Dr. Lonny R. Levin is a Professor of Pharmacology at Weill Cornell Medicine, New York, NY, USA.
In 1999 in collaboration with Dr. Jochen Buck, he purified and cloned mammalian soluble adenylyl cyclase (sAC, ADCY10). Together they demonstrated that sAC activity is directly regulated by bicarbonate ions and functions as a biological sensor for carbon dioxide, bicarbonate, and pH. By 2000, Drs. Levin and Buck merged their research programs into a single program studying sAC biology.

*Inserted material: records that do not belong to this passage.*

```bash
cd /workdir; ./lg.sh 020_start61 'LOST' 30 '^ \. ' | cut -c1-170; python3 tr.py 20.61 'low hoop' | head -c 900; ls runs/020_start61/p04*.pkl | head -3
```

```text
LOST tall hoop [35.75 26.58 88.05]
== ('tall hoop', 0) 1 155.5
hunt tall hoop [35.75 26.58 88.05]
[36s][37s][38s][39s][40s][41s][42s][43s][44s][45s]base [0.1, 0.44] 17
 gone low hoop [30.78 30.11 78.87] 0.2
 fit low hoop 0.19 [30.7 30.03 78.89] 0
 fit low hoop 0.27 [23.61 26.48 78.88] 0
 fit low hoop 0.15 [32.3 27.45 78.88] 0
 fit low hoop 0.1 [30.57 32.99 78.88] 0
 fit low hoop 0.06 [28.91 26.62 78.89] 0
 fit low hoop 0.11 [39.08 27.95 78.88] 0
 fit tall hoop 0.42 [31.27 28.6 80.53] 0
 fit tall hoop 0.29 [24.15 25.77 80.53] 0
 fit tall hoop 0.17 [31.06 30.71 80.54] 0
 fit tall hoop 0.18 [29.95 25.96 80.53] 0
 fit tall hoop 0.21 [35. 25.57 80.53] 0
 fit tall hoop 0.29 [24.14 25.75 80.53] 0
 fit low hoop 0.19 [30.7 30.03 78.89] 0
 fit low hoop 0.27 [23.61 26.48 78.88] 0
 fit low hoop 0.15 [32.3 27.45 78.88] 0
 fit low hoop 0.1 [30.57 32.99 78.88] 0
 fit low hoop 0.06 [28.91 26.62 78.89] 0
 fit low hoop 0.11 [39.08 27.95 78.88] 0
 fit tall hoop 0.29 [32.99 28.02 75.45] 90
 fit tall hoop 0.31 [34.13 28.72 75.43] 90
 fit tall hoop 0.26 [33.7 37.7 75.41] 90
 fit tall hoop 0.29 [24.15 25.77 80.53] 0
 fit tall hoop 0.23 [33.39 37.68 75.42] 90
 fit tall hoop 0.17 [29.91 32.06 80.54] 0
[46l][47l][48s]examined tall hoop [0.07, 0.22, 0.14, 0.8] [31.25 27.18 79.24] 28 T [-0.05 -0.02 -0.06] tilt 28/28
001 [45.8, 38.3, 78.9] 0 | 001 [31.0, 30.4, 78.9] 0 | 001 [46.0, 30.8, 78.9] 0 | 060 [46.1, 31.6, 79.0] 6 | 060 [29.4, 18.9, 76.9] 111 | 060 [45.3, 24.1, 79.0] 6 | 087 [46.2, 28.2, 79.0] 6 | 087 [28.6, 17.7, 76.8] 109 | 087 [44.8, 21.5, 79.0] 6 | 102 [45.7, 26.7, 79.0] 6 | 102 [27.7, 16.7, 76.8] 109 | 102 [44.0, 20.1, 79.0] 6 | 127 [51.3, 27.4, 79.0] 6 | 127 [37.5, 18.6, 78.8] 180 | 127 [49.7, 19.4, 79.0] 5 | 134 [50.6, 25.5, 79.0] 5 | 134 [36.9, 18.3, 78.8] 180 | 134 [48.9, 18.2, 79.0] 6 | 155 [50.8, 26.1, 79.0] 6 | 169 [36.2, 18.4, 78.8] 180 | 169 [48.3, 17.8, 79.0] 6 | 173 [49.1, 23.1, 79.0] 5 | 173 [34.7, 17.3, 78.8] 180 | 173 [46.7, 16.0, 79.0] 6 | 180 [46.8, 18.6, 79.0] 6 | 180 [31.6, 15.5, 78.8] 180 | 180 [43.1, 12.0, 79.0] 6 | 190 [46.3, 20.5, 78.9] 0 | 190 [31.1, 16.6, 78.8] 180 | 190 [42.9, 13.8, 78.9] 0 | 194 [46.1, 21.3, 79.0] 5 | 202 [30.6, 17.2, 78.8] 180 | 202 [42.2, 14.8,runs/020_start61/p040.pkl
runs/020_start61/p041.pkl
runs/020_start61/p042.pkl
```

Their combined laboratory developed the most widely used genetic, pharmacologic, and immunologic reagents for studying sAC. In 2005, they demonstrated genetically and pharmacologically that sAC in sperm is essential for male fertility, and in 2014, in collaboration with Dr. Clemens Steegborn, they structurally and biochemically elucidated its mechanism of bicarbonate regulation. Most recently, in concert with Dr. Steegborn and Dr. Peter T. Meinke and his team at TDI, Drs. Levin and Buck designed, developed, and leveraged potent and drug-like sAC inhibitors to establish the revolutionary paradigm of on-demand contraception in males.
For his PhD at Cold Spring Harbor Laboratory, Dr. Levin studied the cAMP signaling pathway and regulation of Protein Kinase A (PKA). During his post-doctoral training, as a Howard Hughes Fellow at Johns Hopkins School of Medicine, he cloned and characterized the Rutabaga adenylyl cyclase integral for learning and memory formation in Drosophila melanogaster. He started as a faculty member at Weill Cornell Medicine in 1994, where he soon began his long-term collaboration with Dr. Jochen Buck.